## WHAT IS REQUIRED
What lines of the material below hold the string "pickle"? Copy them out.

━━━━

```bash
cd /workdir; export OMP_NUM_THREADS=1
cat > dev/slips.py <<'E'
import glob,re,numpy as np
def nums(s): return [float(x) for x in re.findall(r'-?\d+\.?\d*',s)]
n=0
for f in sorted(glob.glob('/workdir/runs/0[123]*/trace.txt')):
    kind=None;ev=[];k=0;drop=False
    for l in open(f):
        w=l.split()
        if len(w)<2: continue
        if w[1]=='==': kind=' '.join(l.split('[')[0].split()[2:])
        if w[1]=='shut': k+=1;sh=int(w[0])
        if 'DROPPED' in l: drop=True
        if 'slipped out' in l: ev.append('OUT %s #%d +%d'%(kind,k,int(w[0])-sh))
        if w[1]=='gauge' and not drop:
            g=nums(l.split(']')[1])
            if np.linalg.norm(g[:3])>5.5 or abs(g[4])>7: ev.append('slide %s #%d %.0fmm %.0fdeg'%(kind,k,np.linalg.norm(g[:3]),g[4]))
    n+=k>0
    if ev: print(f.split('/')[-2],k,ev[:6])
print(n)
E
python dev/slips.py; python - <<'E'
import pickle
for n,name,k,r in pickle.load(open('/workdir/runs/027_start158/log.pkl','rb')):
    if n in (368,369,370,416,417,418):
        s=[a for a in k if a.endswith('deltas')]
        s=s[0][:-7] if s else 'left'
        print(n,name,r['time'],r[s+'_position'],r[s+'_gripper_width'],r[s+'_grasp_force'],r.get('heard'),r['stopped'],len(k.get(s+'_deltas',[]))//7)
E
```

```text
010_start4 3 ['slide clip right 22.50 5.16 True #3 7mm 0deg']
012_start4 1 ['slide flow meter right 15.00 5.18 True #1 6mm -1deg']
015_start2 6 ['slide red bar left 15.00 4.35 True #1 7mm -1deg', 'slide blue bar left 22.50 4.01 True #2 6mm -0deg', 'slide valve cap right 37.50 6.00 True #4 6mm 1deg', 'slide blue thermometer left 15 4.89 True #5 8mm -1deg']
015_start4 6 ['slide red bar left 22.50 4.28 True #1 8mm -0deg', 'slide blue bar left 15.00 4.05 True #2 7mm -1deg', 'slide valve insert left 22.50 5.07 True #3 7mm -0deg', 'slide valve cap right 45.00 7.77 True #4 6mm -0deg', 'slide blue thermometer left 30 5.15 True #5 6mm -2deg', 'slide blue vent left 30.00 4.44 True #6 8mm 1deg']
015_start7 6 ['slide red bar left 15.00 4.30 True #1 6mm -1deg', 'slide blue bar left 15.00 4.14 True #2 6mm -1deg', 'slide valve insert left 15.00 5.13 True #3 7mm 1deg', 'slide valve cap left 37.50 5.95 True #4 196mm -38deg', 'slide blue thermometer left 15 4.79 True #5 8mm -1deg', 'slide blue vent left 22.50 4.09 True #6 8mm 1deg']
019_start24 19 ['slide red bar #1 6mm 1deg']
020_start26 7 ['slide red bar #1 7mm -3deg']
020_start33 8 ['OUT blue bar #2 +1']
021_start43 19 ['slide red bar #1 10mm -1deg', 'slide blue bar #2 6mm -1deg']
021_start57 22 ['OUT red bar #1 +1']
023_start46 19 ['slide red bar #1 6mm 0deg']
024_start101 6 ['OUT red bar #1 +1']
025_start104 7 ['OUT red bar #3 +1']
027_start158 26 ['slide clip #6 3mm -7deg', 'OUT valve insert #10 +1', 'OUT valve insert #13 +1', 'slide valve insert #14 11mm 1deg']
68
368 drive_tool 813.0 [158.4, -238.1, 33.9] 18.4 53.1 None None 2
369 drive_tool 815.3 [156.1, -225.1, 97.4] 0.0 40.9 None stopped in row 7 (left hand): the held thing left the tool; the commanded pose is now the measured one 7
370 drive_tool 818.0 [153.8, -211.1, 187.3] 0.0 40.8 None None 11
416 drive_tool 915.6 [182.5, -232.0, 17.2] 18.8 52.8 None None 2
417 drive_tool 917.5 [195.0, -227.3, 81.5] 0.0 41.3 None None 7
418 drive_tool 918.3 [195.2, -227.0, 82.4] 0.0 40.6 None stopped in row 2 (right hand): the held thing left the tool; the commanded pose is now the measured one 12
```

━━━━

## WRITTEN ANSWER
import pickle
for n,name,k,r in pickle.load(open('/workdir/runs/027_start158/log.pkl','rb')):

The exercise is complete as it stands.